Le prêtre était donc suivi par un double invisible. Fils de protestant anglais au Pérou, il avait trouvé à Paray-le-Monial la guérison d'une dépression et la mission d' "introniser" (selon l'expression consacrée) le Sacré Coeur dans toutes les familles (Roger Buck dit qu'en Irlande il était commun de demander aux gens pour qui on construisait une maison où ils placeraient leur Sacra Coeur). C'est comme un culte moderne des pénates, tourné vers les familles. Je ne sais pas si cet intérêt du père Mateo pour son "Autre" est aussi étrange que la coprophagie de Marie Marguerite Alacoque, fondatrice du culte du Sacré Coeur....
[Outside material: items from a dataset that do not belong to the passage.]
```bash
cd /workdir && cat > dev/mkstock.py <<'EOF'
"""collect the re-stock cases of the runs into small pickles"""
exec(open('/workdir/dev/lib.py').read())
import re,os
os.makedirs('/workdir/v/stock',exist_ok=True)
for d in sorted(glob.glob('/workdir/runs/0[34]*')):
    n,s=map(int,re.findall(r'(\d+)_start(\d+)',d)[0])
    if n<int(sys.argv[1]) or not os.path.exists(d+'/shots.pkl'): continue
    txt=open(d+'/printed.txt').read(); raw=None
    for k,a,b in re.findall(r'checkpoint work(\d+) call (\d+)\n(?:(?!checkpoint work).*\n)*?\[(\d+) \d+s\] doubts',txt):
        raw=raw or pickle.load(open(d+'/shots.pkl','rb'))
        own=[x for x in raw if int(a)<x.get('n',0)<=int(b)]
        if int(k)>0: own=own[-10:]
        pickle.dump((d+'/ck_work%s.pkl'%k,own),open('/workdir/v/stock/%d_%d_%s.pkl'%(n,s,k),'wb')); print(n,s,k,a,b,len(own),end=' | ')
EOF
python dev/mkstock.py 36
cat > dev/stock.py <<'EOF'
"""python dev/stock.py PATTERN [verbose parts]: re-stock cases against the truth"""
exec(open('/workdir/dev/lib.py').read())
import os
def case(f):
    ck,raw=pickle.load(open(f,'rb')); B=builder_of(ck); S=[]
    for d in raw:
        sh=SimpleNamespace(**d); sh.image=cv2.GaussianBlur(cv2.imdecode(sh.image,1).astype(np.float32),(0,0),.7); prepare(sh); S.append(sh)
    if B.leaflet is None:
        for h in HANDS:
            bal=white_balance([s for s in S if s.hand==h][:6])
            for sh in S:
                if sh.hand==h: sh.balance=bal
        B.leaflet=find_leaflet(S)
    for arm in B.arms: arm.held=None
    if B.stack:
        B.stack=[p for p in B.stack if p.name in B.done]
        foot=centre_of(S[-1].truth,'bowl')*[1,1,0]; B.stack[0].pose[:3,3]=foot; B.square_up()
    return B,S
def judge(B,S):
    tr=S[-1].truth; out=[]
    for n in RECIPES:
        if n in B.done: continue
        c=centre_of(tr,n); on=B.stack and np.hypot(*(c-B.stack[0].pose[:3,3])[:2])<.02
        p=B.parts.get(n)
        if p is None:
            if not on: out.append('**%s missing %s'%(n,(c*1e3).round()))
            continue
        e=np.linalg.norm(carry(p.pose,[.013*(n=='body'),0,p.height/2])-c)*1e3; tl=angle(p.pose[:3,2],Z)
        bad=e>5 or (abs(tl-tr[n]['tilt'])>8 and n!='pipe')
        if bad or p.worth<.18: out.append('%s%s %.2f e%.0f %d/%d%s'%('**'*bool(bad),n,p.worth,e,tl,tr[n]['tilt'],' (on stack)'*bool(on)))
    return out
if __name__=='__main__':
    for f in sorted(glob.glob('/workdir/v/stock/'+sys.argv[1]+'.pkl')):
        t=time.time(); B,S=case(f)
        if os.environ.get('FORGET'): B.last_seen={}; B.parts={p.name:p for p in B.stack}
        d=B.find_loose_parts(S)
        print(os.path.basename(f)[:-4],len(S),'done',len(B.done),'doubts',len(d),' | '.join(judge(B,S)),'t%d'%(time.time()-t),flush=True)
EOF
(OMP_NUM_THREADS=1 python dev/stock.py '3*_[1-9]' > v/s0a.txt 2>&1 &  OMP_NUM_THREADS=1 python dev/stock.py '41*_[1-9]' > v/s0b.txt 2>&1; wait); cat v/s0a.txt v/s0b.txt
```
Règles pour les familles ayant effectué une intronisation :
"La mauvaise presse ne doit pas entrer dans une maison consacrée, et il ne doit pas non plus y avoir d'utilisation illimitée d'Internet sans la surveillance des parents. Bien entendu, aucun blasphème ou gros mot ne doit être prononcé ; l'impudeur vestimentaire doit être bannie ; les jours d'obligation et les jours de jeûne et d'abstinence doivent être observés ; L'anniversaire de la consécration devrait être un jour de célébration très spécial ; Les parents devraient avoir la pieuse coutume de bénir leurs enfants et les enfants de demander la bénédiction ; Il serait bon d'avoir une petite piscine d'eau bénite pour l'usage des personnes à la maison ; priez également le chapelet en famille et pratiquez les exercices des mois de juin (Sacré-Cœur), mai (mois de Marie) et mars (mois de Saint Joseph) ; Si possible, assistez ensemble à la messe dominicale et faites le catéchisme en famille."